The defence budget announced by Malaysia on 21 October has taken a serious slash compared to a year earlier. The amount allocated to the Ministry of Defence for 2017 is MYR15.06 billion (US$3.6 billion), equating to a 13% drop.
The budget has fallen to 2012 levels, and it represents the largest single cutback since 1998.
Most of the budget is for emolument or management expenses (MYR11.68 billion), but it also includes a development expenditure for buying new equipment. The latter has suffered an MYR440 million reduction to MYR3.37 billion, the new figure representing the lowest development expenditure since 2014.
Major acquisition programmes will continue, however, including six for the Royal Malaysian Navy, ongoing deliveries of 8x8 armoured vehicles and the final transport aircraft.
Defence Minister Hishammuddin Hussein told reporters on 23 October that other projects in addition to the above will not be affected: MD 530G helicopters, refits for Scorpene submarines, and upgrades to C-130, Hawk and aircraft.
Interestingly, operational expenditure has increased 1.68% to RM13.683 billion.
With tensions in Eastern Sabah remaining high, money and assets continue to be prioritised to secure the Eastern Sabah Security Zone (ESSZONE). Thus, RM323 million is going on personnel deployment along the border, which may indicate a proposed ESSCOM brigade and border regiment have been funded.
A sea base and helicopter forward operating base are being established. AV8 and armoured vehicles will deploy to ESSZONE, and Hawk jets and helicopters will be located at Labuan Air Base.
The Malaysian Army will receive the largest portion among the three services (RM5.42 billion), but all services are suffering tighter finances.
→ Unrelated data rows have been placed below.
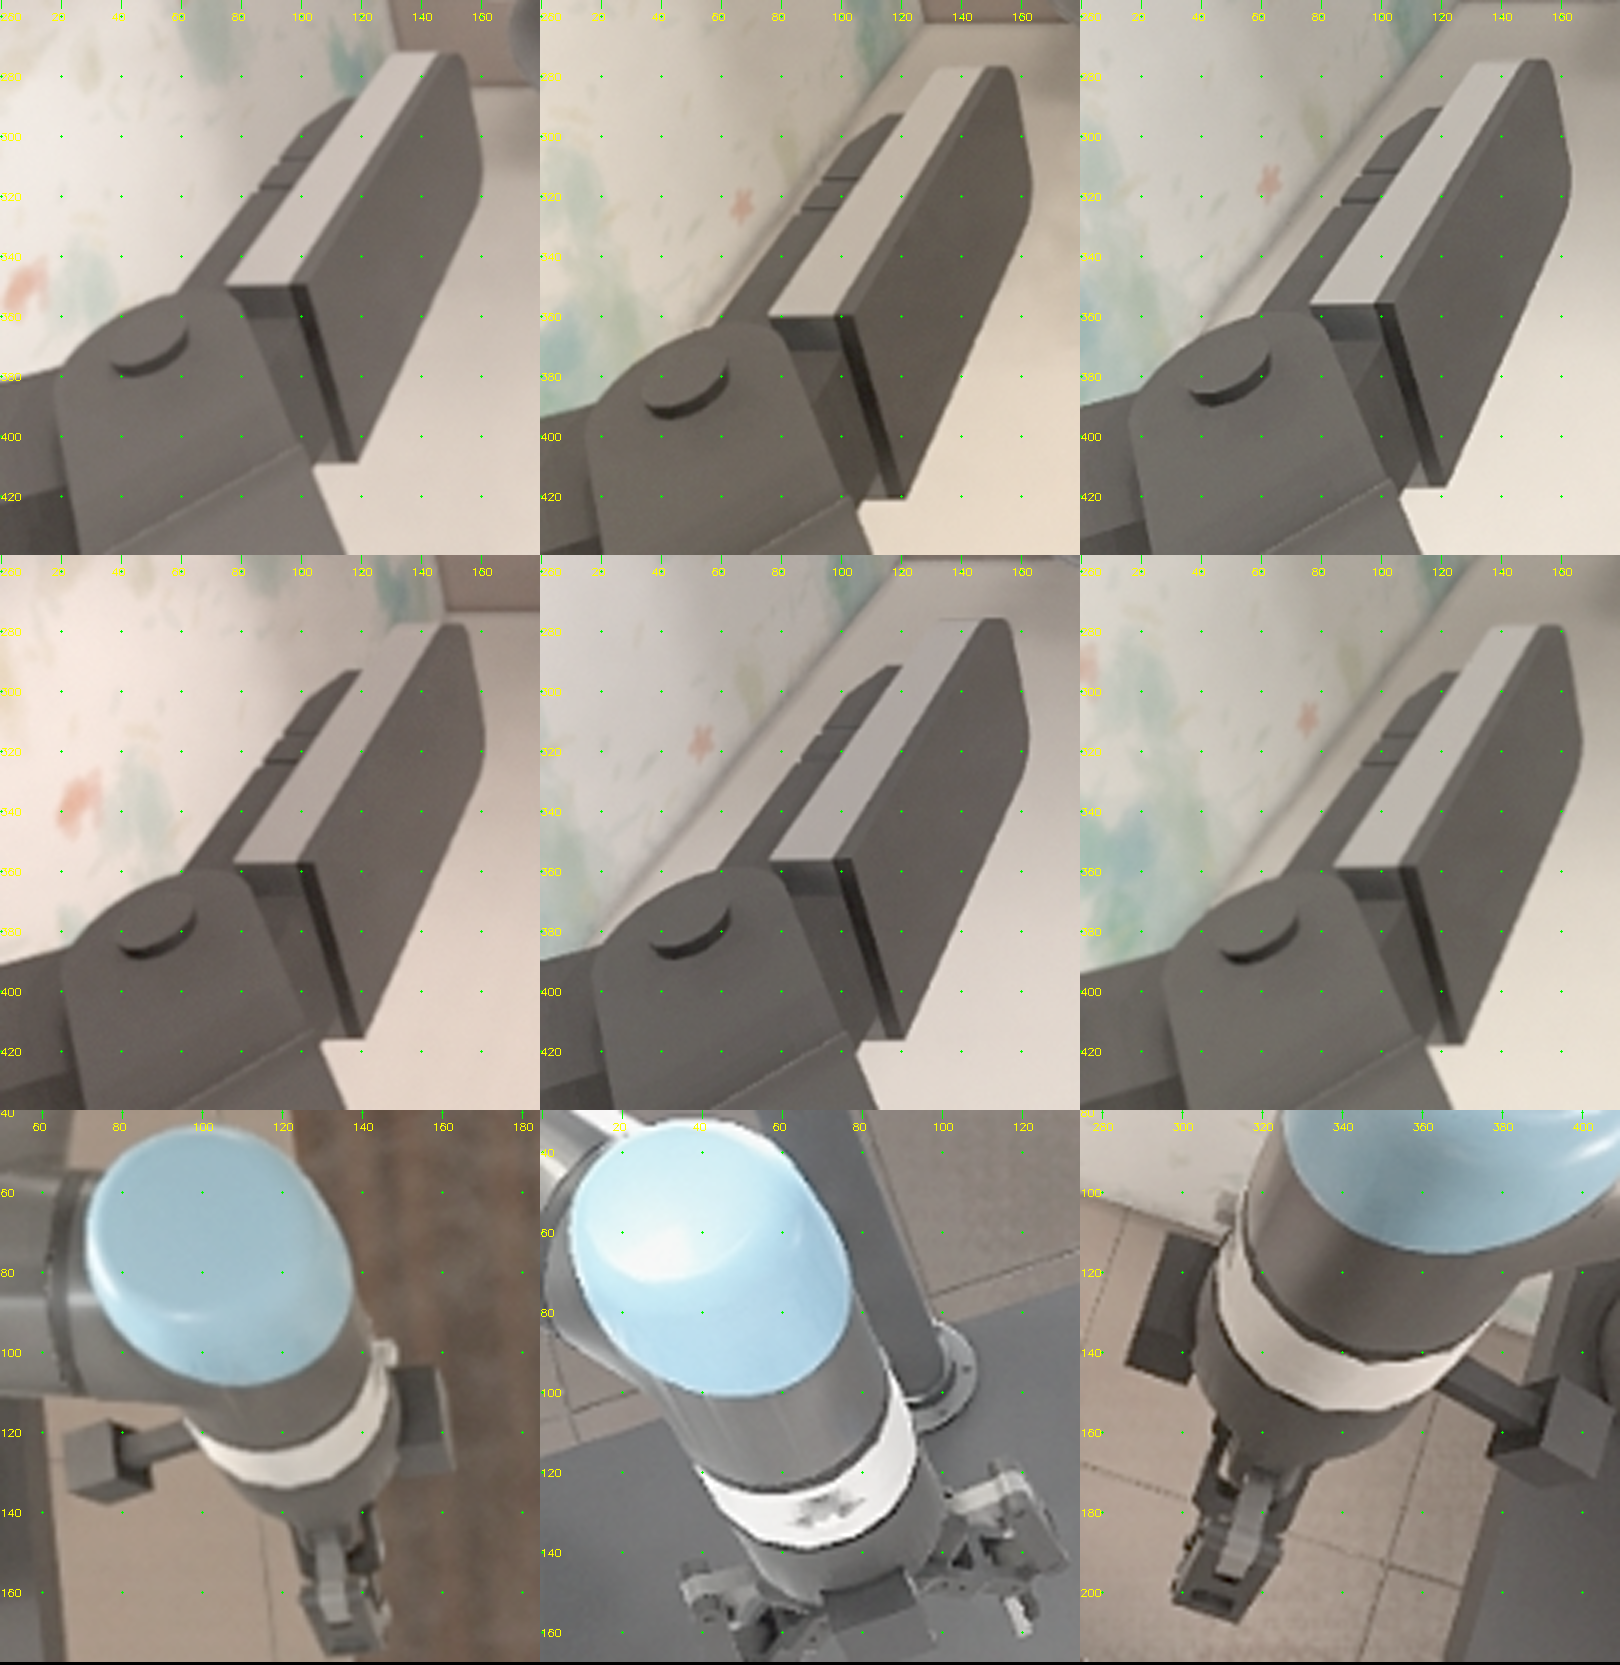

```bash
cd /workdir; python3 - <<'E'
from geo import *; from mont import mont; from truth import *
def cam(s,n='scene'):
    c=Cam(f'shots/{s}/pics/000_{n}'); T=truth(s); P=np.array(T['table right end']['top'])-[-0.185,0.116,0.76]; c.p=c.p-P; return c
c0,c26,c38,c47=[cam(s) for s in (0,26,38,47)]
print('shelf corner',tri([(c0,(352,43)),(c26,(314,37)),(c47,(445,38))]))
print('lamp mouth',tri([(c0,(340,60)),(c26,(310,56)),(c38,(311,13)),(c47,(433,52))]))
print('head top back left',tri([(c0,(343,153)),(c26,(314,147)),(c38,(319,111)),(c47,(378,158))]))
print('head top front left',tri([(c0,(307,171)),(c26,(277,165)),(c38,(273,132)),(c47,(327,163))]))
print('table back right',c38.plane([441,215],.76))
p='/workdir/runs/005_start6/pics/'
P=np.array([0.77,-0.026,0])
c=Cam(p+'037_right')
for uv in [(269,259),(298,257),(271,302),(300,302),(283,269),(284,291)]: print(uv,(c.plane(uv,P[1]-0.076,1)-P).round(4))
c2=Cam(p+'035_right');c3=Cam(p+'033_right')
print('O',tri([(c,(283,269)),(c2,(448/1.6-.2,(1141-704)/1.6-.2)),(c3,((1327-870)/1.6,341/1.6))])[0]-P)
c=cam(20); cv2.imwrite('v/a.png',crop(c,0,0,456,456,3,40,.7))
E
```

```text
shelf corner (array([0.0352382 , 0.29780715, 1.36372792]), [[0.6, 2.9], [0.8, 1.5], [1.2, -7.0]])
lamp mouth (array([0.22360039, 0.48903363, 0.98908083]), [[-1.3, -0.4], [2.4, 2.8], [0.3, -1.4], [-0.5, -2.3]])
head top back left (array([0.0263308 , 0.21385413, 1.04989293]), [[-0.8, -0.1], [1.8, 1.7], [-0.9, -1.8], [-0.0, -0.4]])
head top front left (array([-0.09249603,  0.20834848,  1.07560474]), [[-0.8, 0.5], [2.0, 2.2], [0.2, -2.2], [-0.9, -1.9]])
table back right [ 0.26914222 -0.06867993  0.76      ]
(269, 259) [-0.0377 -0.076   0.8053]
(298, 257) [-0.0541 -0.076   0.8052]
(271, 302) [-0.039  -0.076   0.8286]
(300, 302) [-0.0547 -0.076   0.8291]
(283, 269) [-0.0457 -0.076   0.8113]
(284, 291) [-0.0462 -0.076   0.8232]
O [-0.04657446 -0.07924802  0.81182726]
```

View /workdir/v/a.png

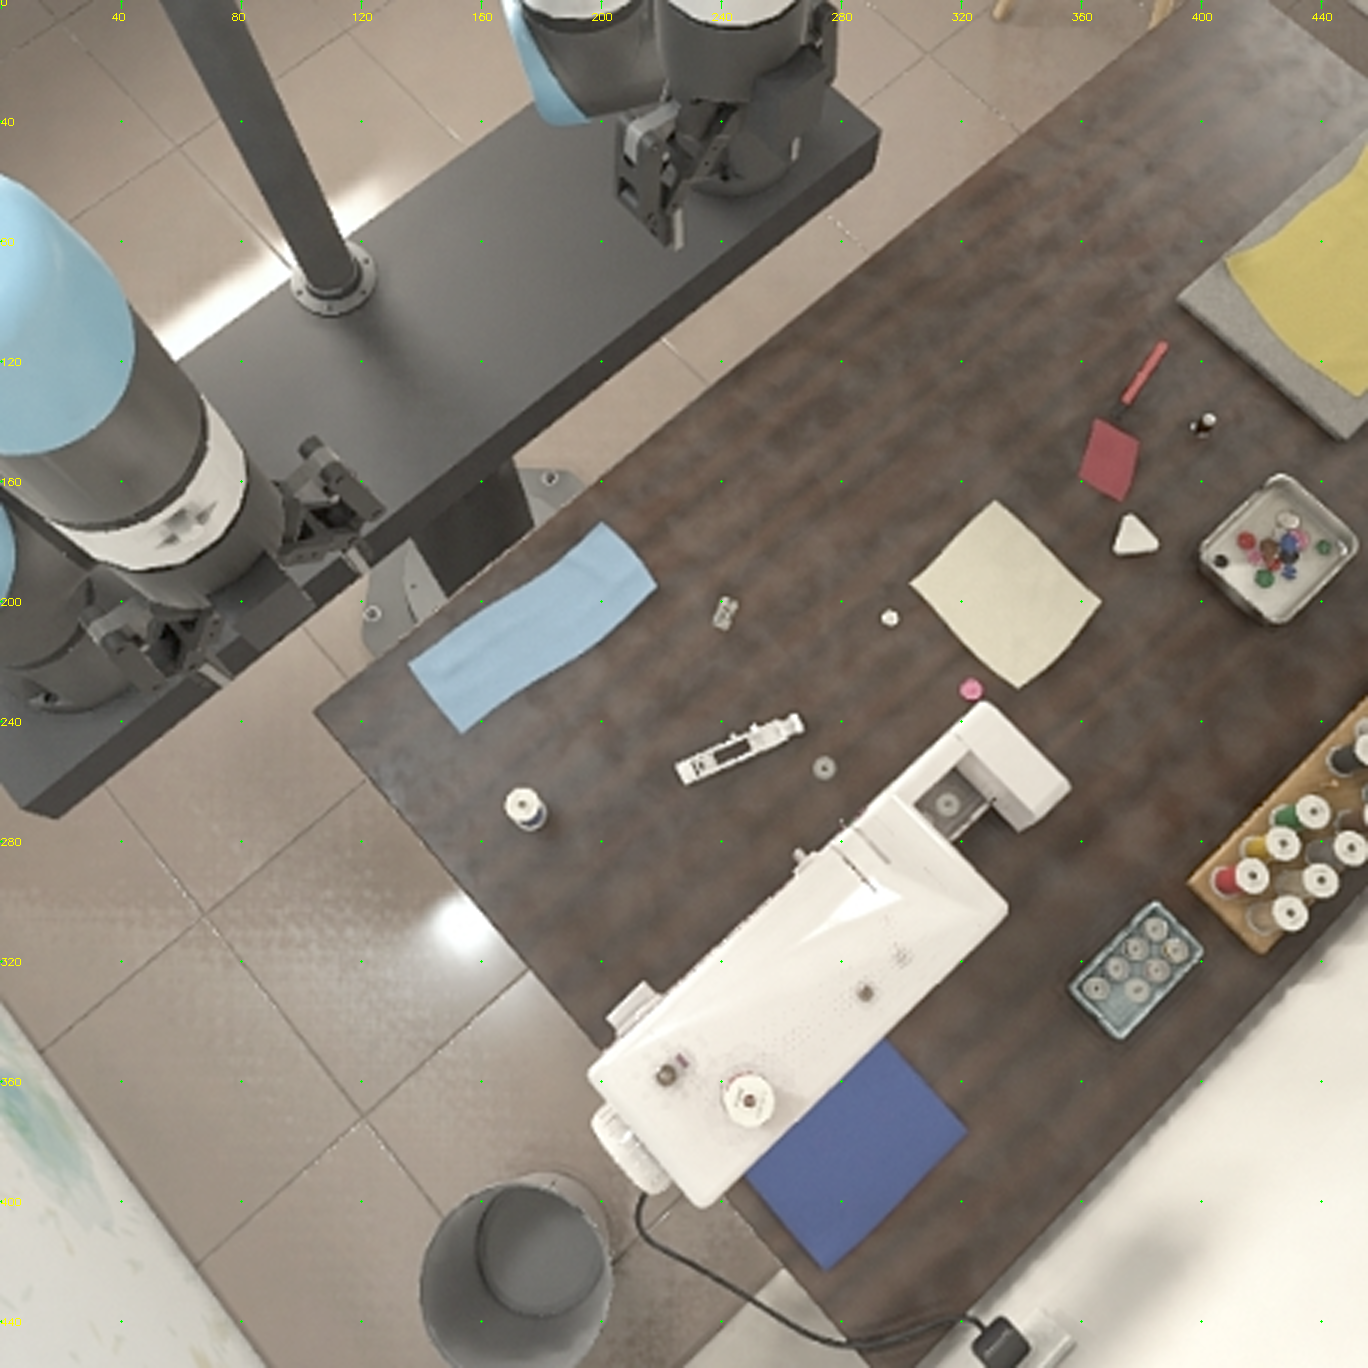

The air force suffers the most with a 34% drop, while the navy’s allocation is 25% lower.
With such a squeeze, question remarks remain over the air force’s long-running Multi-Role Combat Aircraft (MRCA) programme, with no sign of any order coming soon to replace degenerating MiG-29s. Some sources speculate that the Rafale and Typhoon are now the two strongest remaining contenders.
The sharp drop in military expenditure stems from stiff economic headwinds being faced by Malaysia, especially with low commodity prices and a plunge in global oil prices. However, defence seems to have borne a disproportionate hit.
Malaysia’s purchasing power has not been helped by a 30% depreciation of the ringgit compared to the US dollar in the past four years.
Malaysia is now spending 1.2% of its GDP on defence. The Malaysian Maritime Enforcement Agency, essentially the national coast guard, receives its funding under the Prime Minister’s Department rather than the defence budget.